Miles Mogulescu has an important article in the Huffington Post today that lays out the many reasons why money in politics is still a huge problem, despite the fact that some of the biggest spenders in the 2012 elections didn’t get the outcome they wanted.

Here are a few key excerpts:

Since the 2012 elections — the most expensive in history at a cost of $6 billion — there has been a growing media narrative that because Sheldon Adelson’s millions and Karl Rove’s super PACs didn’t defeat Barack Obama or create a Republican Senate, money in politics and post-Citizens United super PACs really aren’t such a big deal…

To which I respond, “Bullsh*t!” The outsized influence of money in politics pre-selects the candidates of both parties, defines and delimits the range of issues and circumscribes what elected officials even attempt to accomplish once in office. Money in politics remains the greatest danger to government of, by, and for the people, and the 2012 elections only made a bad situation worse….

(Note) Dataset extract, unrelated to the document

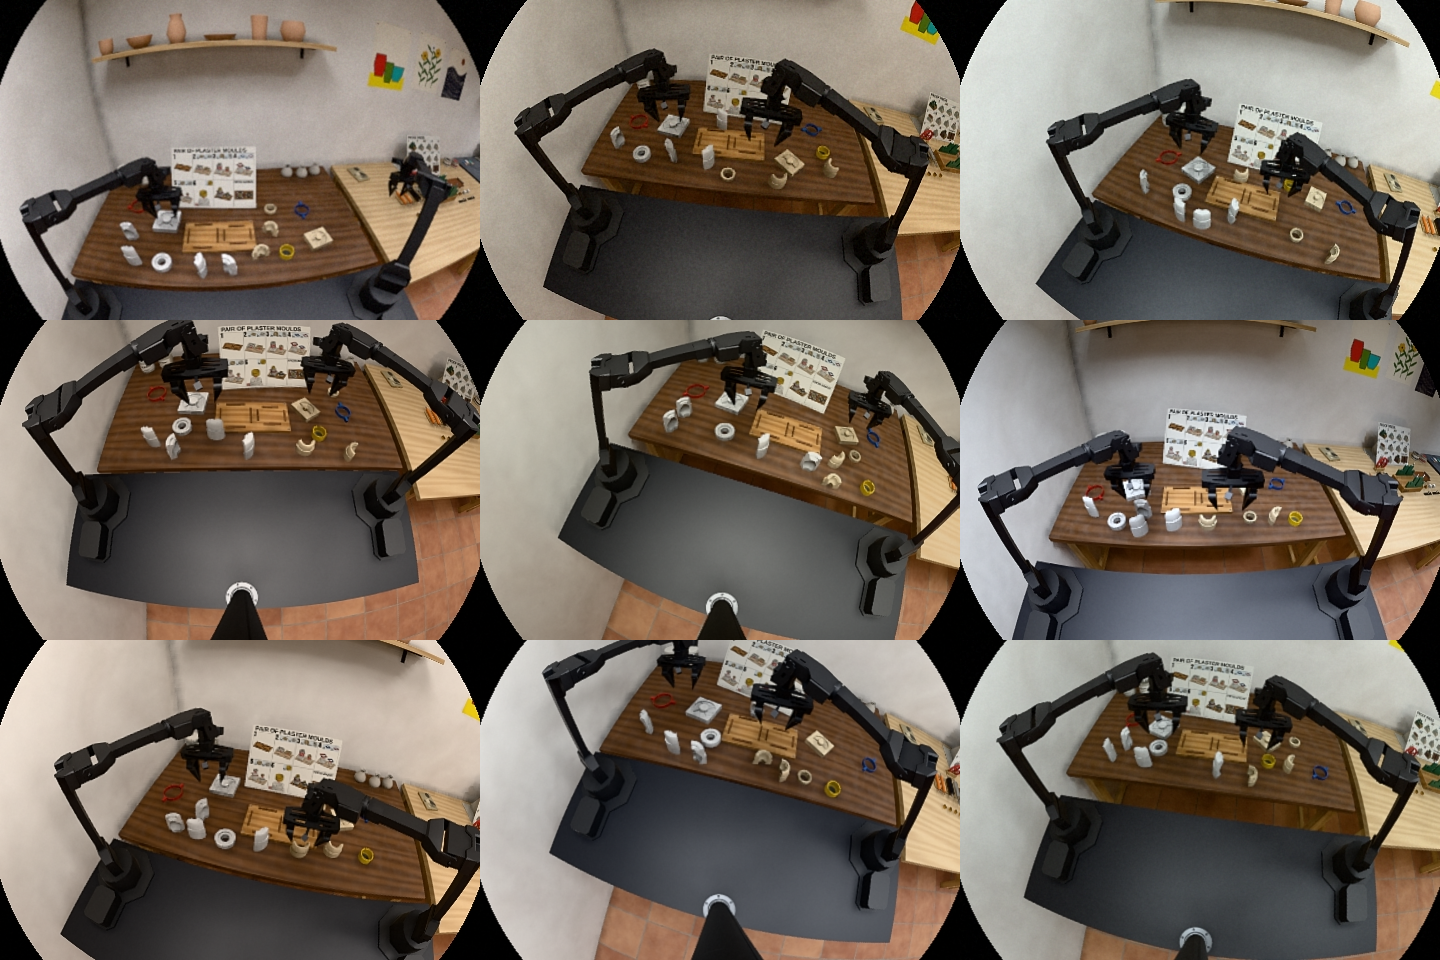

So some media commentators may think that 2012 proved that money in politics doesn’t matter all that much. But the millionaires, billionaires and corporations in the class that invests in politicians, and the consultants who advise them clearly think it matters a whole lot…

One of the things they know is that the extravagant costs of running for election, and the need for members of both parties to raise huge sums of money from the richest Americans, means that neither party will carry out, or even debate, policies which threaten the plutocracy….

Unless the pervasive influence of big money in elections is ended, America will never be able to solve its biggest pressing problems, whether climate change, debt, taxes, financial regulation, education, or health care, energy, or the environment….

In addition to defining the narrow limits of political debate and available solutions to America’s biggest problems, the outsized influence of money in politics continues to have other nefarious effects. Long before election campaigns, the “money primary” defines who can even run for office. If a potential candidate can’t raise large sums early, forget even trying….

The full article, available here, is excellent reading.  Among other points, it covers the impact of big money preventing action on economic justice and climate change, and how it’s led to control of the House of Representatives by a party supported by a minority of voters.

Thanks, Miles, for making these important arguments.